A few weeks later, I set an alarm and started calling the hospital that had been recommended. To register there, the hospital required expecting parents to call at exactly 12 weeks plus one day into pregnancy — try a day later, and they’d be full. Around 10 calls in, I got through.
A couple of months after that, we took a stab at the Kita Navigator, an online system aimed at helping parents find and contact daycares. Landing a Kita spot in Berlin is notoriously difficult — according to a 2023 report from the research foundation Bertelsmann Stiftung, the city is short around 17,000 places.
I’d heard parents-to-be should get on waiting lists while still expecting, with the goal of securing a place for an unborn child once they turned a year old. My husband and I — mystified as to how to enter the name and birthdate of a baby still in utero — quickly gave up on attempting to navigate the unnavigable Kita Navigator.
Then came the flurry of bureaucracy
For our son’s German birth certificate, my own US birth certificate needed an apostille, an extra layer of authentication that this official document is indeed official.
For the baby’s US citizenship, we needed to do a Consular Report of a Birth Abroad at the embassy. Off I went on an archaeological dig through our apartment for documentation to prove I’d previously lived in the US as an adult, as there’s a residency requirement in order to pass on citizenship. Laid out end-to-end, everything we needed for the CRBA covered our bedroom floor.
To apply for Kindergeld, a monthly child subsidy, and Elterngeld, parental leave pay, there were paper applications that needed to be physically mailed off to various overburdened Berlin administrative offices. All I remember is running on about five hours of broken sleep per night, handing the baby off to my visiting mother-in-law in between nursing sessions, and tackling a pile of paperwork.
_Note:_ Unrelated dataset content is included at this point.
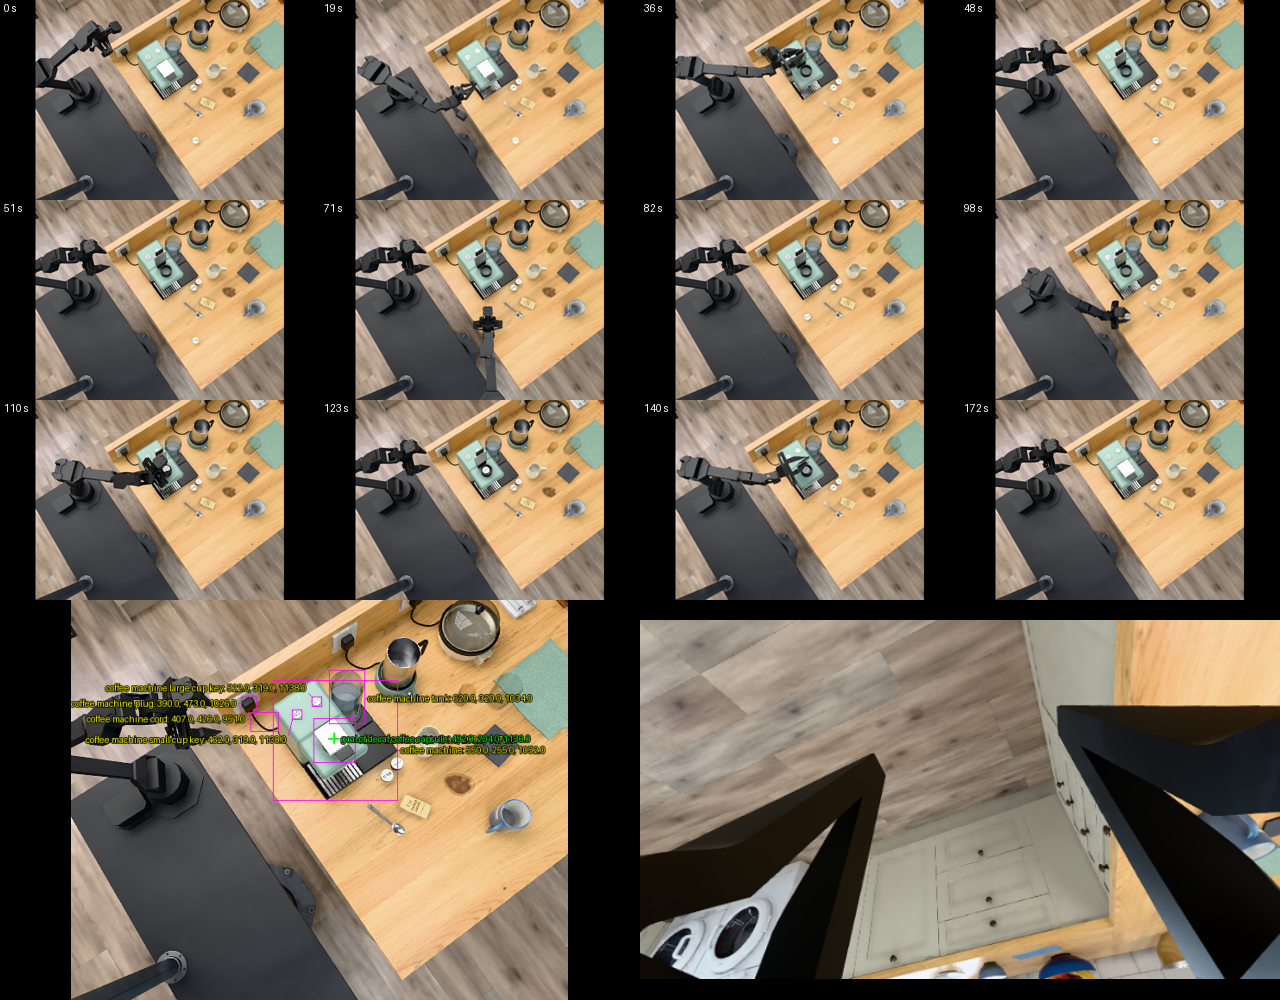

I’m thrilled to be raising a toddler in Berlin
Despite the late start, I found a midwife. The postpartum care she offered me and our newborn was excellent, and I wish it were standard everywhere. Besides weighing the baby, checking that breastfeeding was going well, cleaning his umbilical cord stump, and doing the first bath with us, she gave me week-by-week worksheets with gentle pelvic floor exercises, which I wound up translating for my friend in the US, who’d given birth the day before me and been given nothing of the sort.
As for Kita, when my son was a few months old, I walked him around our neighborhood for 90 minutes while he napped and I wrote down the contact information posted in the window of every day care we passed, then emailed them individually. That worked. Now a toddler, he loves his Kita. It took around thirty waitlists to get offered a single spot, but all you need is one.
I later learned that other expecting parents, particularly non-German speakers, pay self-styled experts to get certain tasks done, like applying for parental leave pay and navigating the Kita system. As a German-speaking household, we didn’t go down this route.
Taken individually, no one task here is that difficult, it just felt like a lot altogether, lurching from one form to waitlist to the next, all while exhausted from pregnancy and the newborn months. But hey, the countervailing force of a safety net is a bureaucracy required to administer it. And I can hardly complain that the city’s administrative offices are overburdened. People keep moving to Berlin, and I’m one of them.
My son understands everything he hears in both German and English. Getting around this city, where the public transit elevators work around 80% of the time and mostly don’t smell like urine, is way better than anyone can say for New York’s subway system.
Our biggest problem these days is the most non-problem a parent can have: Berlin has too many playgrounds. It’s impossible to find a route anywhere from our apartment where we won’t pass one, and our son always wants to stop and play.